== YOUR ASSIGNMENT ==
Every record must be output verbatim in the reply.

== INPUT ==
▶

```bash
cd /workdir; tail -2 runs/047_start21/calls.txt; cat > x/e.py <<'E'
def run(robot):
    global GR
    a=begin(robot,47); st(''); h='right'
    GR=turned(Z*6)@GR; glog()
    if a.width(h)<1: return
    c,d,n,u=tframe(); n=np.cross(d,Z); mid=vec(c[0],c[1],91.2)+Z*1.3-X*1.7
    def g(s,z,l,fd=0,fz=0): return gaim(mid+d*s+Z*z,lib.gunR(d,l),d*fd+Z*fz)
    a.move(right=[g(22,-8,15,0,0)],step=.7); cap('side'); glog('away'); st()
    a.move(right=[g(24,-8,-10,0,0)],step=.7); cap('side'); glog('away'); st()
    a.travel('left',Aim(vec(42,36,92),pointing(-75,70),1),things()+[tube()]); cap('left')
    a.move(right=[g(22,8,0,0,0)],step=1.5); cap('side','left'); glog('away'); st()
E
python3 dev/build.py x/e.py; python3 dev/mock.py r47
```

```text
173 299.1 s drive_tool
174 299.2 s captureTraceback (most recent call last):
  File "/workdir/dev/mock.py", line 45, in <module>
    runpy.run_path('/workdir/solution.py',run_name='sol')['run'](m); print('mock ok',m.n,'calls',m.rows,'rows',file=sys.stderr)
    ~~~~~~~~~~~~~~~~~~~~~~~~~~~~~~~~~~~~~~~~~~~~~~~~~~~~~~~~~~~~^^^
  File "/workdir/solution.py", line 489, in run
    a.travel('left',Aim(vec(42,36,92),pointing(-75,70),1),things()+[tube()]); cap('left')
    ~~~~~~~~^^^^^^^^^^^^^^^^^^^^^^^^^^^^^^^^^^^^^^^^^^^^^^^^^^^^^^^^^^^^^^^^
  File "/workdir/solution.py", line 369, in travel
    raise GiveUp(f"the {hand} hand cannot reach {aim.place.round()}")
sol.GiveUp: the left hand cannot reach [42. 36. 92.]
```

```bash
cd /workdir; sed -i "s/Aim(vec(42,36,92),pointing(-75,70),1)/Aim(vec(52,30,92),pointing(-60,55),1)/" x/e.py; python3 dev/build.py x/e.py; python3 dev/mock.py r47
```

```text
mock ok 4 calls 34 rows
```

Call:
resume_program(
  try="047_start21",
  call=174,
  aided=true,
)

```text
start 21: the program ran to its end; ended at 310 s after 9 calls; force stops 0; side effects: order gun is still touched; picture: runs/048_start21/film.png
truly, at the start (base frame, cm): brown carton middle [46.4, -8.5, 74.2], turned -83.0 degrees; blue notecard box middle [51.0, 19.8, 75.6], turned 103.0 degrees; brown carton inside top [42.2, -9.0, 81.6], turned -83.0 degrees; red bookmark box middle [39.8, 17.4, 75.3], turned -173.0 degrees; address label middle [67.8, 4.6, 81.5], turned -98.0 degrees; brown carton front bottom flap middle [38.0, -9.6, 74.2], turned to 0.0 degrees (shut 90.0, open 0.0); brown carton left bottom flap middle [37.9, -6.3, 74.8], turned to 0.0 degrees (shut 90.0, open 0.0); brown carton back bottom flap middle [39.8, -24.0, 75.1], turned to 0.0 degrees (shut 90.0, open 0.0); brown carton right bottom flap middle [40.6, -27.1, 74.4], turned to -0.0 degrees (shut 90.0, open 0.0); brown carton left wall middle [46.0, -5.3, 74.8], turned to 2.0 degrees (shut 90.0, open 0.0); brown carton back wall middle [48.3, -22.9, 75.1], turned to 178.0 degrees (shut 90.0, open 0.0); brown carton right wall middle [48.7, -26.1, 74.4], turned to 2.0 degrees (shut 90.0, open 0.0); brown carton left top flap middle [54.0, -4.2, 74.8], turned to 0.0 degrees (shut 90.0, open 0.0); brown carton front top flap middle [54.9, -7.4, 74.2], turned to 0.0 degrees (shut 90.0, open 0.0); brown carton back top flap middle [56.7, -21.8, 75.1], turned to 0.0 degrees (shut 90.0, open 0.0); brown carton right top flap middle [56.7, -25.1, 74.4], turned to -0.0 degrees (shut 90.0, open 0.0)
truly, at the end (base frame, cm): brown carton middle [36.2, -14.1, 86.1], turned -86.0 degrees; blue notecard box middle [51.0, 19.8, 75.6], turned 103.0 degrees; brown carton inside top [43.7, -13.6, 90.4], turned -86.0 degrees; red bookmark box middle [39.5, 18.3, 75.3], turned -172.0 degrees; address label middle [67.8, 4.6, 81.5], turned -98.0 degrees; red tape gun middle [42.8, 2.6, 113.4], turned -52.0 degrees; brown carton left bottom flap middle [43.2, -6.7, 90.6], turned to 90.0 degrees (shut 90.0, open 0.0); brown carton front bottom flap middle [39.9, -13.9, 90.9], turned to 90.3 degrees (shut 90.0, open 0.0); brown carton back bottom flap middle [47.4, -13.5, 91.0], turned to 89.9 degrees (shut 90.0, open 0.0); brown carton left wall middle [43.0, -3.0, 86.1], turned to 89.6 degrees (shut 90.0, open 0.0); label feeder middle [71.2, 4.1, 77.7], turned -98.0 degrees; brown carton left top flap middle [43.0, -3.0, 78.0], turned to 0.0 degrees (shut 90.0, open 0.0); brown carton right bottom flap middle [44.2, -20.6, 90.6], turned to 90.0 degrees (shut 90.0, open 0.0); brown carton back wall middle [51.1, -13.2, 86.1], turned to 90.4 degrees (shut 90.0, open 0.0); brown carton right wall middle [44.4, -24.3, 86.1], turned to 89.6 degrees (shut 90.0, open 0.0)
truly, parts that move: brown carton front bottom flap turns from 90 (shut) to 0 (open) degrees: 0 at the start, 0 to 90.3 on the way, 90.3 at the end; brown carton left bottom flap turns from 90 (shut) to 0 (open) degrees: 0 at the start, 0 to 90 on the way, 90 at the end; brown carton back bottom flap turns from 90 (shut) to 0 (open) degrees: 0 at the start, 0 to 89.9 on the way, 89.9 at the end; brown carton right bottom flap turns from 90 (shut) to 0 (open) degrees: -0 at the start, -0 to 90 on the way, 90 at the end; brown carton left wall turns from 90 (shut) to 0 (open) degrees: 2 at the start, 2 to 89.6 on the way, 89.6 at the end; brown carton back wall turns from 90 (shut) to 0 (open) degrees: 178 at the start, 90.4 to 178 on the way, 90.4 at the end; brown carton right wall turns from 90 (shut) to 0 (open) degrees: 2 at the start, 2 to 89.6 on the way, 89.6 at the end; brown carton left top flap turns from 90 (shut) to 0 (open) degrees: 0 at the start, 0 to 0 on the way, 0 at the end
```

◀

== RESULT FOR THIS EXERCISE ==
```bash
cd /workdir; tail -2 runs/047_start21/calls.txt; cat > x/e.py <<'E'
def run(robot):
    global GR
    a=begin(robot,47); st(''); h='right'
    GR=turned(Z*6)@GR; glog()
    if a.width(h)<1: return
    c,d,n,u=tframe(); n=np.cross(d,Z); mid=vec(c[0],c[1],91.2)+Z*1.3-X*1.7
    def g(s,z,l,fd=0,fz=0): return gaim(mid+d*s+Z*z,lib.gunR(d,l),d*fd+Z*fz)
    a.move(right=[g(22,-8,15,0,0)],step=.7); cap('side'); glog('away'); st()
    a.move(right=[g(24,-8,-10,0,0)],step=.7); cap('side'); glog('away'); st()
    a.travel('left',Aim(vec(42,36,92),pointing(-75,70),1),things()+[tube()]); cap('left')
    a.move(right=[g(22,8,0,0,0)],step=1.5); cap('side','left'); glog('away'); st()
E
python3 dev/build.py x/e.py; python3 dev/mock.py r47
```

```text
173 299.1 s drive_tool
174 299.2 s captureTraceback (most recent call last):
  File "/workdir/dev/mock.py", line 45, in <module>
    runpy.run_path('/workdir/solution.py',run_name='sol')['run'](m); print('mock ok',m.n,'calls',m.rows,'rows',file=sys.stderr)
    ~~~~~~~~~~~~~~~~~~~~~~~~~~~~~~~~~~~~~~~~~~~~~~~~~~~~~~~~~~~~^^^
  File "/workdir/solution.py", line 489, in run
    a.travel('left',Aim(vec(42,36,92),pointing(-75,70),1),things()+[tube()]); cap('left')
    ~~~~~~~~^^^^^^^^^^^^^^^^^^^^^^^^^^^^^^^^^^^^^^^^^^^^^^^^^^^^^^^^^^^^^^^^
  File "/workdir/solution.py", line 369, in travel
    raise GiveUp(f"the {hand} hand cannot reach {aim.place.round()}")
sol.GiveUp: the left hand cannot reach [42. 36. 92.]
```

```bash
cd /workdir; sed -i "s/Aim(vec(42,36,92),pointing(-75,70),1)/Aim(vec(52,30,92),pointing(-60,55),1)/" x/e.py; python3 dev/build.py x/e.py; python3 dev/mock.py r47
```

```text
mock ok 4 calls 34 rows
```

Call:
resume_program(
  try="047_start21",
  call=174,
  aided=true,
)

```text
start 21: the program ran to its end; ended at 310 s after 9 calls; force stops 0; side effects: order gun is still touched; picture: runs/048_start21/film.png
truly, at the start (base frame, cm): brown carton middle [46.4, -8.5, 74.2], turned -83.0 degrees; blue notecard box middle [51.0, 19.8, 75.6], turned 103.0 degrees; brown carton inside top [42.2, -9.0, 81.6], turned -83.0 degrees; red bookmark box middle [39.8, 17.4, 75.3], turned -173.0 degrees; address label middle [67.8, 4.6, 81.5], turned -98.0 degrees; brown carton front bottom flap middle [38.0, -9.6, 74.2], turned to 0.0 degrees (shut 90.0, open 0.0); brown carton left bottom flap middle [37.9, -6.3, 74.8], turned to 0.0 degrees (shut 90.0, open 0.0); brown carton back bottom flap middle [39.8, -24.0, 75.1], turned to 0.0 degrees (shut 90.0, open 0.0); brown carton right bottom flap middle [40.6, -27.1, 74.4], turned to -0.0 degrees (shut 90.0, open 0.0); brown carton left wall middle [46.0, -5.3, 74.8], turned to 2.0 degrees (shut 90.0, open 0.0); brown carton back wall middle [48.3, -22.9, 75.1], turned to 178.0 degrees (shut 90.0, open 0.0); brown carton right wall middle [48.7, -26.1, 74.4], turned to 2.0 degrees (shut 90.0, open 0.0); brown carton left top flap middle [54.0, -4.2, 74.8], turned to 0.0 degrees (shut 90.0, open 0.0); brown carton front top flap middle [54.9, -7.4, 74.2], turned to 0.0 degrees (shut 90.0, open 0.0); brown carton back top flap middle [56.7, -21.8, 75.1], turned to 0.0 degrees (shut 90.0, open 0.0); brown carton right top flap middle [56.7, -25.1, 74.4], turned to -0.0 degrees (shut 90.0, open 0.0)
truly, at the end (base frame, cm): brown carton middle [36.2, -14.1, 86.1], turned -86.0 degrees; blue notecard box middle [51.0, 19.8, 75.6], turned 103.0 degrees; brown carton inside top [43.7, -13.6, 90.4], turned -86.0 degrees; red bookmark box middle [39.5, 18.3, 75.3], turned -172.0 degrees; address label middle [67.8, 4.6, 81.5], turned -98.0 degrees; red tape gun middle [42.8, 2.6, 113.4], turned -52.0 degrees; brown carton left bottom flap middle [43.2, -6.7, 90.6], turned to 90.0 degrees (shut 90.0, open 0.0); brown carton front bottom flap middle [39.9, -13.9, 90.9], turned to 90.3 degrees (shut 90.0, open 0.0); brown carton back bottom flap middle [47.4, -13.5, 91.0], turned to 89.9 degrees (shut 90.0, open 0.0); brown carton left wall middle [43.0, -3.0, 86.1], turned to 89.6 degrees (shut 90.0, open 0.0); label feeder middle [71.2, 4.1, 77.7], turned -98.0 degrees; brown carton left top flap middle [43.0, -3.0, 78.0], turned to 0.0 degrees (shut 90.0, open 0.0); brown carton right bottom flap middle [44.2, -20.6, 90.6], turned to 90.0 degrees (shut 90.0, open 0.0); brown carton back wall middle [51.1, -13.2, 86.1], turned to 90.4 degrees (shut 90.0, open 0.0); brown carton right wall middle [44.4, -24.3, 86.1], turned to 89.6 degrees (shut 90.0, open 0.0)
truly, parts that move: brown carton front bottom flap turns from 90 (shut) to 0 (open) degrees: 0 at the start, 0 to 90.3 on the way, 90.3 at the end; brown carton left bottom flap turns from 90 (shut) to 0 (open) degrees: 0 at the start, 0 to 90 on the way, 90 at the end; brown carton back bottom flap turns from 90 (shut) to 0 (open) degrees: 0 at the start, 0 to 89.9 on the way, 89.9 at the end; brown carton right bottom flap turns from 90 (shut) to 0 (open) degrees: -0 at the start, -0 to 90 on the way, 90 at the end; brown carton left wall turns from 90 (shut) to 0 (open) degrees: 2 at the start, 2 to 89.6 on the way, 89.6 at the end; brown carton back wall turns from 90 (shut) to 0 (open) degrees: 178 at the start, 90.4 to 178 on the way, 90.4 at the end; brown carton right wall turns from 90 (shut) to 0 (open) degrees: 2 at the start, 2 to 89.6 on the way, 89.6 at the end; brown carton left top flap turns from 90 (shut) to 0 (open) degrees: 0 at the start, 0 to 0 on the way, 0 at the end
```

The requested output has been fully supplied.